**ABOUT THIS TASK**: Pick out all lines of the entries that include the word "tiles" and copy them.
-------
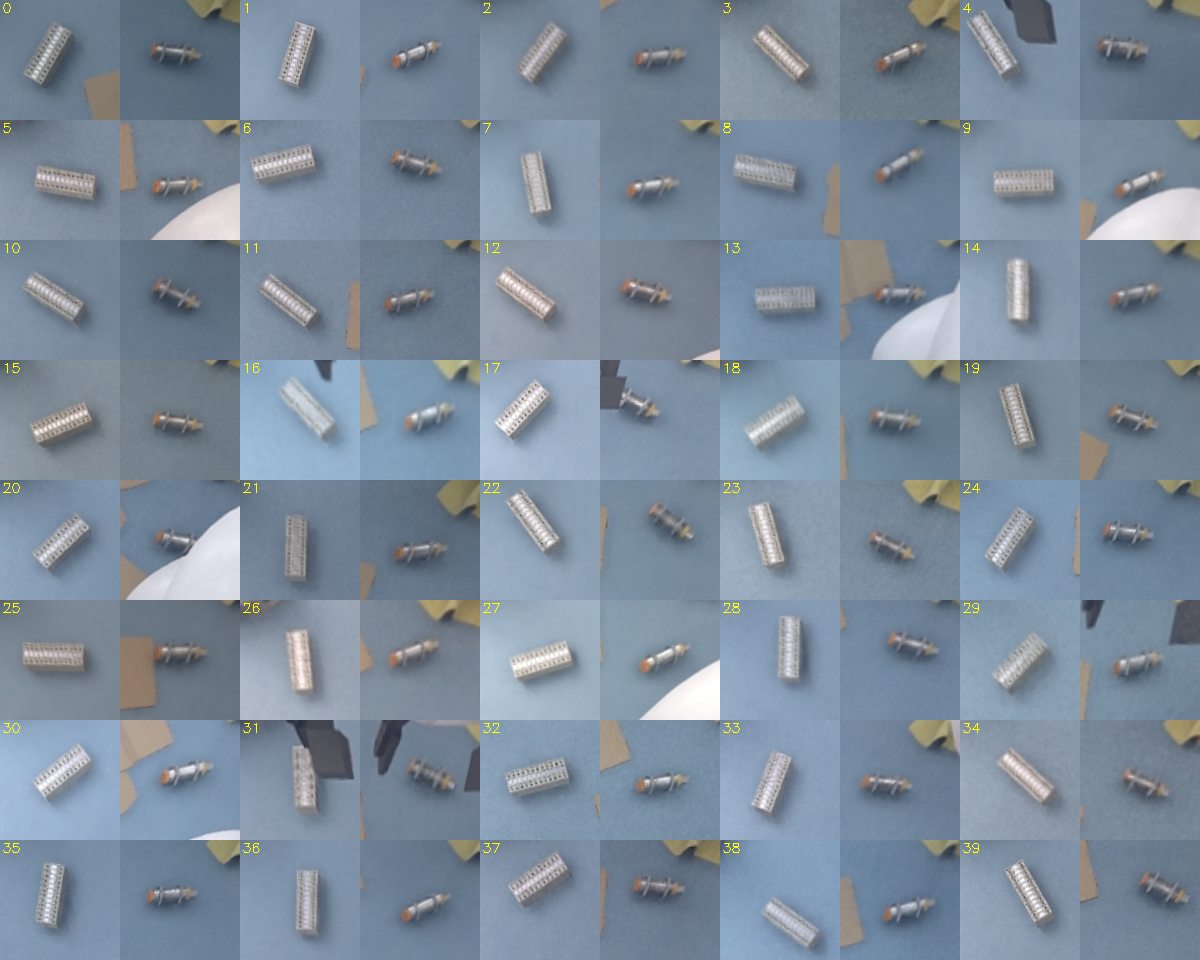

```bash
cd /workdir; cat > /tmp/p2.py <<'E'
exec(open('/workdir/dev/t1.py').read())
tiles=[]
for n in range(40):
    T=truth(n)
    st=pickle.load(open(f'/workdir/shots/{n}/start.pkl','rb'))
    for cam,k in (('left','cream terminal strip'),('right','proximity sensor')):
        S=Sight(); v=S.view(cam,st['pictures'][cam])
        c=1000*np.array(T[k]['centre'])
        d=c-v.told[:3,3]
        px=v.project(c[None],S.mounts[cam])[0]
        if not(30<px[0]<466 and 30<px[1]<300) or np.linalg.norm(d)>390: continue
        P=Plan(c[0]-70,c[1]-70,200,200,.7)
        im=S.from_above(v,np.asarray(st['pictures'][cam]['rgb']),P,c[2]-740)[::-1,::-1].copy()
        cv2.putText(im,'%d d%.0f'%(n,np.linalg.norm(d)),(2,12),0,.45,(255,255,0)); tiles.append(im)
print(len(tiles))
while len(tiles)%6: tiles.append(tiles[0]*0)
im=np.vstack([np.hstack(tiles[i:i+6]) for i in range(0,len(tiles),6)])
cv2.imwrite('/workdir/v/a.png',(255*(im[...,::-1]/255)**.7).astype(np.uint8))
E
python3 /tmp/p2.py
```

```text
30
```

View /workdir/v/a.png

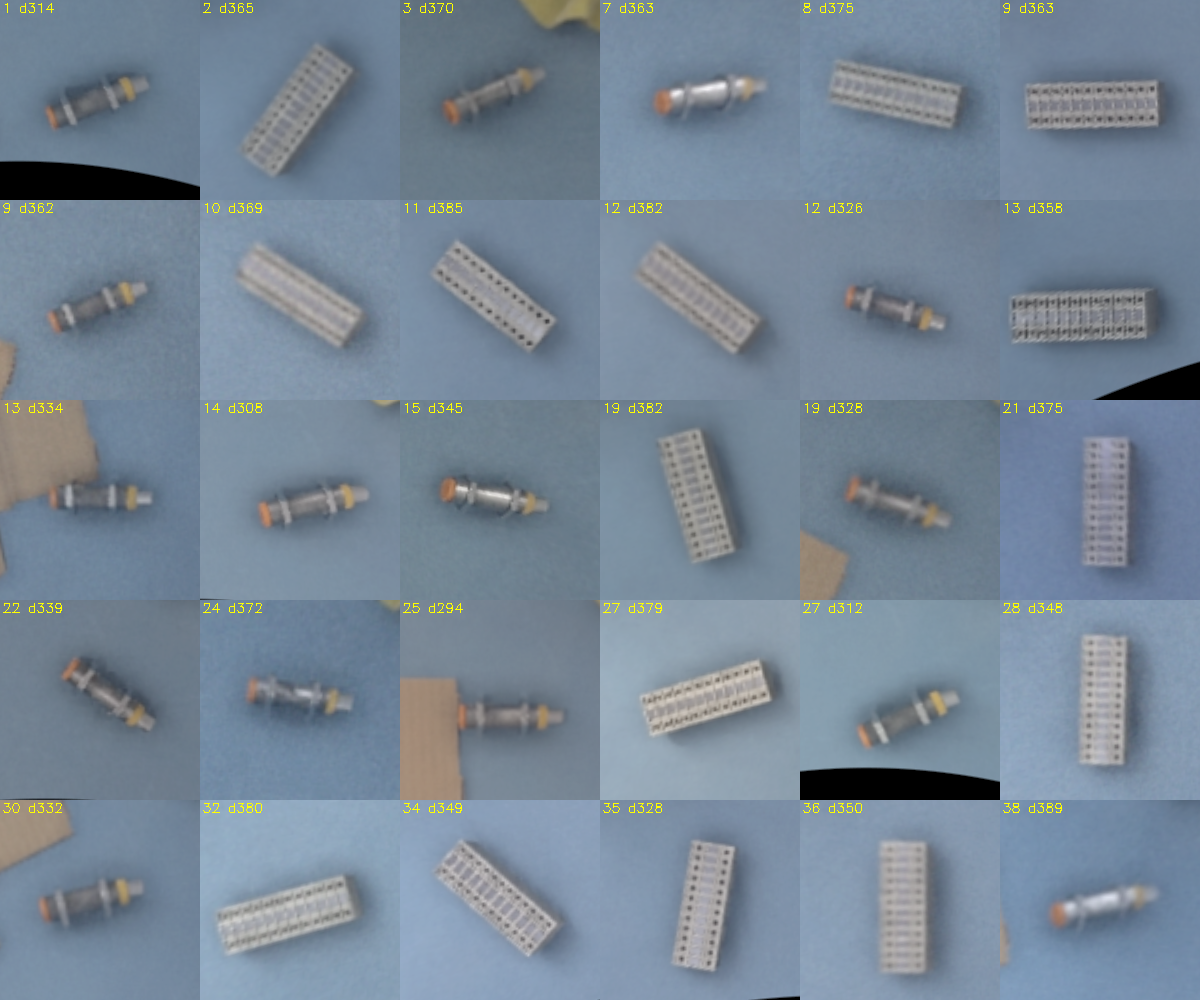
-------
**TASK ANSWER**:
tiles=[]
        cv2.putText(im,'%d d%.0f'%(n,np.linalg.norm(d)),(2,12),0,.45,(255,255,0)); tiles.append(im)
print(len(tiles))
while len(tiles)%6: tiles.append(tiles[0]*0)
im=np.vstack([np.hstack(tiles[i:i+6]) for i in range(0,len(tiles),6)])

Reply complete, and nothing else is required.